What is the ABCDE rule for skin lesions?

The ABCDE rule stands for Asymmetry, Border, Colour, Diameter, and Evolution. It is a widely used framework to help identify features of potentially malignant skin lesions, particularly melanoma, during self-examination.

When should I see a doctor about a skin lesion?

See a doctor promptly if a lesion bleeds without cause, changes in size, shape, or colour over four to eight weeks, or looks clearly different from your other moles.
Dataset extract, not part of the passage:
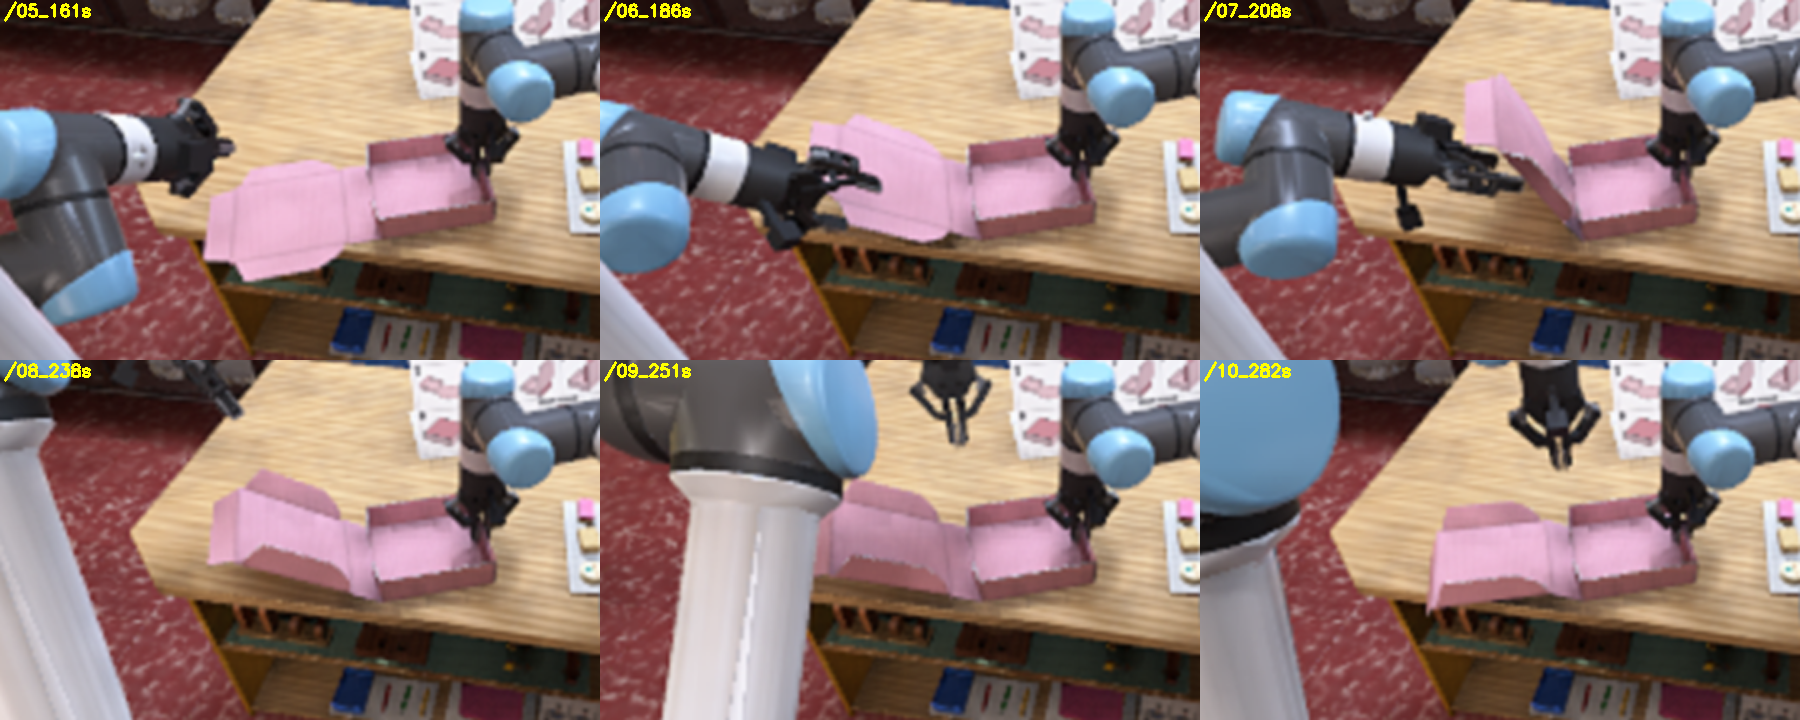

New, persistent, or symptomatic spots also warrant professional review.

Can AI skin apps accurately diagnose skin lesions?

AI apps can prompt useful action but should not be relied upon for diagnosis. Pooled data shows AI sensitivity around 91%, but specificity is approximately 64%, with lower accuracy in non-specialist settings and in darker skin tones.

Is a biopsy always necessary to diagnose skin cancer?

Yes, biopsy provides the definitive diagnosis for skin cancer. Dermoscopy and clinical assessment guide the decision but cannot replace histopathological confirmation, particularly for suspected melanoma.

How often should I examine my skin at home?

Higher-risk individuals are advised to perform self-examinations every three to four months and to attend a physician skin check annually, though recommendations vary based on individual risk factors.